This is a continuation of my previous post about this game. Because it is impartial and the rules are simple, one can write a computer program that computes for a given position of dirt pieces the size of the equivalent Nim heap (which is also called its Grundy number or its nimber). Because this is computationally prohibitive, one does this for simple shapes, discovers patterns, and proves these. We did this for rectangles the last time. To warm up, we do it for L-shapes today. Here is. (5,3)-L:
The nimber of this position is 1, which means in particular that there is a winning move for the first player. You can for instance do vertical swipe in the second column, leaving the second player with two disconnected row/column of three dirt pieces each. From then on, we play symmetrically and win.
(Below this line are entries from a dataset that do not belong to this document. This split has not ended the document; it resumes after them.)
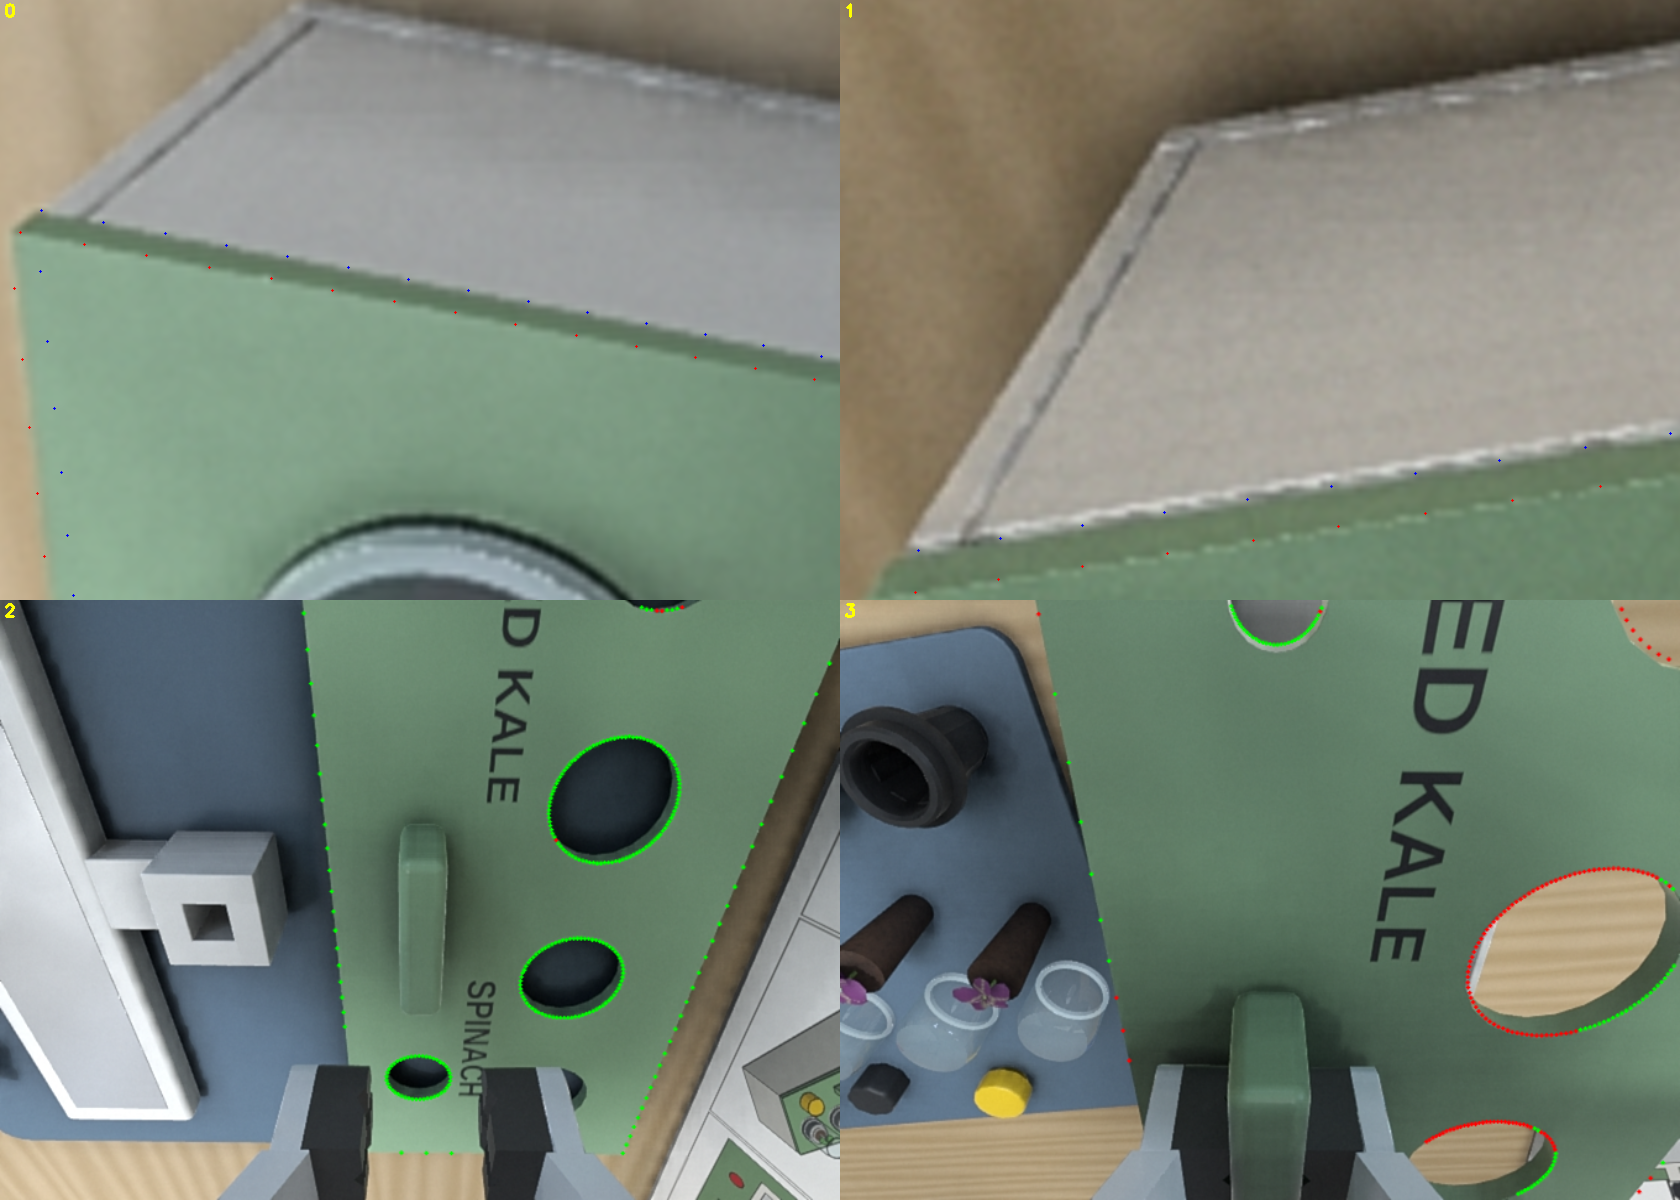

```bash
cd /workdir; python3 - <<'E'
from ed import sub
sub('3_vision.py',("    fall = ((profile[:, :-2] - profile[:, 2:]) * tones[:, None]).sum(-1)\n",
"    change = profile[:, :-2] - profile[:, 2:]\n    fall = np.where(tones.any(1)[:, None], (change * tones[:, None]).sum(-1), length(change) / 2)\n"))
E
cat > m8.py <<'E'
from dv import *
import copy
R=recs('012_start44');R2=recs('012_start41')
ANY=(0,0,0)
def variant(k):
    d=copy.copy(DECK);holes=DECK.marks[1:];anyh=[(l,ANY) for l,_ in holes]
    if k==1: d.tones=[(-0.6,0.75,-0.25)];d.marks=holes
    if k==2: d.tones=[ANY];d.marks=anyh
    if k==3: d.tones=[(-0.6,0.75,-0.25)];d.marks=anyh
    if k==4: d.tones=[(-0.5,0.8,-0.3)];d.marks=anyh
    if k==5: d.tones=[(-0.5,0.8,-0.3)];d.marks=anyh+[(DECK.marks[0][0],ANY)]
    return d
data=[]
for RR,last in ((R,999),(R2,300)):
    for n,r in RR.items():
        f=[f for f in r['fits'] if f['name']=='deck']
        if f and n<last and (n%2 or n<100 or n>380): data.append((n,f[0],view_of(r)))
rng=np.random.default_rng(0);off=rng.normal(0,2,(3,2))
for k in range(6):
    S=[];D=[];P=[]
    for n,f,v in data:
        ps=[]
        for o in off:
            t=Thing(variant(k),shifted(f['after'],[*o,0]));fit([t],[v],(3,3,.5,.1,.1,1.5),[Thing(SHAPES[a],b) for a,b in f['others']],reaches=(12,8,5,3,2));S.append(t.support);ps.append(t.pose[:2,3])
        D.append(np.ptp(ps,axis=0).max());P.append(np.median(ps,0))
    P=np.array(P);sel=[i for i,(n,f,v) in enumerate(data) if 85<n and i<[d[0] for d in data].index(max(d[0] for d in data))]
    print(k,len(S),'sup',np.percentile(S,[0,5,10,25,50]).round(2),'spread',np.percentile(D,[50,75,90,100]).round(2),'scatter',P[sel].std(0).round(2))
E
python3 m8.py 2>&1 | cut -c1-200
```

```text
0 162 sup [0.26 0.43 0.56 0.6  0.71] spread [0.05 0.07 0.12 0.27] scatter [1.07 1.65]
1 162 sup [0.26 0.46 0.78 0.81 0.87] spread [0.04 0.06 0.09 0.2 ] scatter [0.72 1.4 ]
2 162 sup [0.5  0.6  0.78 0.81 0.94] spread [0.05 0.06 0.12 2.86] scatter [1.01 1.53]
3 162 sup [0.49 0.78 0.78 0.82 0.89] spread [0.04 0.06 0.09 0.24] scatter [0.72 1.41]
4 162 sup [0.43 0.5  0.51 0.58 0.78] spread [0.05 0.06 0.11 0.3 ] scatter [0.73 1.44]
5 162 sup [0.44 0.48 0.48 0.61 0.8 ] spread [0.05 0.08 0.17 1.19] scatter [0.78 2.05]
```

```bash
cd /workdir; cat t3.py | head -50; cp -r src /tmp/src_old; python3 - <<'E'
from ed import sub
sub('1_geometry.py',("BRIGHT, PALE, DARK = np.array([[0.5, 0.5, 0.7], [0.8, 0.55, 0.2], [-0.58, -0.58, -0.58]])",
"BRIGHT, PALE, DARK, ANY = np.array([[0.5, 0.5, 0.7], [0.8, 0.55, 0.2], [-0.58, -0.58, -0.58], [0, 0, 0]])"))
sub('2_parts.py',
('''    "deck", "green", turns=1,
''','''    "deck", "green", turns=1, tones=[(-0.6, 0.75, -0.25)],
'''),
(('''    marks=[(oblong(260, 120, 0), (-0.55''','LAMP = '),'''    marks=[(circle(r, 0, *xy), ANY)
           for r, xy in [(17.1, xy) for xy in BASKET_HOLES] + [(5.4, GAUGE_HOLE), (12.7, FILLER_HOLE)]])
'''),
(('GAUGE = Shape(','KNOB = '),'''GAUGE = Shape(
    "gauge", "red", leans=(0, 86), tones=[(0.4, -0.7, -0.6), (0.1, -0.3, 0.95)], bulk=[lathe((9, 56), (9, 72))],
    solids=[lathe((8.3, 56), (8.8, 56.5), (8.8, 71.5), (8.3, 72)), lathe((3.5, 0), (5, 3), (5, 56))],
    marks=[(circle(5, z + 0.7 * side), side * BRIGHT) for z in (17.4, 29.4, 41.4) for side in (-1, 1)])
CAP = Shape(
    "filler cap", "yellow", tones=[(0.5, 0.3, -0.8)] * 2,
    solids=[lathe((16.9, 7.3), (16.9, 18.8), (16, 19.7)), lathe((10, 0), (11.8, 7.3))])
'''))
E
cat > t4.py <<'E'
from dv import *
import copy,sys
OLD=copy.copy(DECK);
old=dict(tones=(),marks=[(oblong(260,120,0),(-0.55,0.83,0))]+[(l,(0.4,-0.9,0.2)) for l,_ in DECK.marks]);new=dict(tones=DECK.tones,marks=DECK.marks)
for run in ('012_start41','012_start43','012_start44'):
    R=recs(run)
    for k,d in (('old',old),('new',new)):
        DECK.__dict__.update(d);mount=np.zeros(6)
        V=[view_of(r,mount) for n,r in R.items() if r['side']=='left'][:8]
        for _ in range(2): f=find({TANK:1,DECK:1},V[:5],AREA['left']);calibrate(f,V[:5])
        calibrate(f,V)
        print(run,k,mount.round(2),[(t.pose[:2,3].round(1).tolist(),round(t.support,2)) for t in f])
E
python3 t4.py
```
For the general (alb)-L, the nimbers are as follows:
a\b | 2 | 3 | 4 | 5 | 6 |
2 | 0 | 4 | 4 | 0 | 3 |
3 | 4 | 1 | 0 | 1 | 0 |
4 | 3 | 0 | 3 | 0 | 3 |
5 | 0 | 1 | 0 | 1 | 0 |
6 | 3 | 0 | 3 | 0 | 3 |
In other words, the nimber of an L with legs at least 3 dirt pieces long behaves quite simple.
This is good, because if a player can easily memorize the nimbers of simple positions, and these nimbers are small, then the player can usually easily win against players who lack this knowledge.
But maybe all this talk about nimbers is just vain traditional mathematics, and there is an alternative way to understand this game and win easily, without any theory, just by being smart and tough?
Let’s look at at another type of Spring Cleaning positions which I call zigzags. Below are the zigzags Z(1) through Z(7),
and here is the table of the first few nimbers:
n | 1 | 2 | 3 | 4 | 5 | 6 | 7 | 8 | 9 | 10 | 11 | 12 | 13 | 14 | 15 |
nimber | 0 | 0 | 1 | 2 | 0 | 1 | 2 | 3 | 1 | 2 | 3 | 4 | 0 | 3 | 4 |
Any pattern emerging? No? There is a solution: Whenever you have a sequence of integers you are clueless about, you had to the Online Encyclopedia of Integer Sequences, the best thing the internet has produced ever, and type it in.
It turns out that the sequence at hand is known as the sequence of nimbers of another impartial game which is called Couples are Forever. The rules are simple: The game is is being played with several piles of tokens. Both players take turns splitting any one pile of size at least three tokens into two piles. The game ends when no piles with more than two tokens are left. This impartial game, beginning with a pile of size n, has (with a shift of two) the same nimbers as the zigzags in Spring Cleaning.
Moreover, for Couples are Forever, the nimbers have been computed into the millions, and no pattern has been found whatsoever. It is not even known whether the nimbers remain bounded.
Above is the graph for the nimbers of Couples are Forever (or zigzags in Spring Cleaning) for pile sizes up to 25,000. At first (up to 10,000 or so), it looks like the nimbers are growing linearly, but then they appear to even out. Nobody knows. This is one of the famous open problems in combinatorial game theory.
It tells us also that there won’t be a tough&smart solution for this game, or for Spring Cleaning, or for reality. Which is a good thing.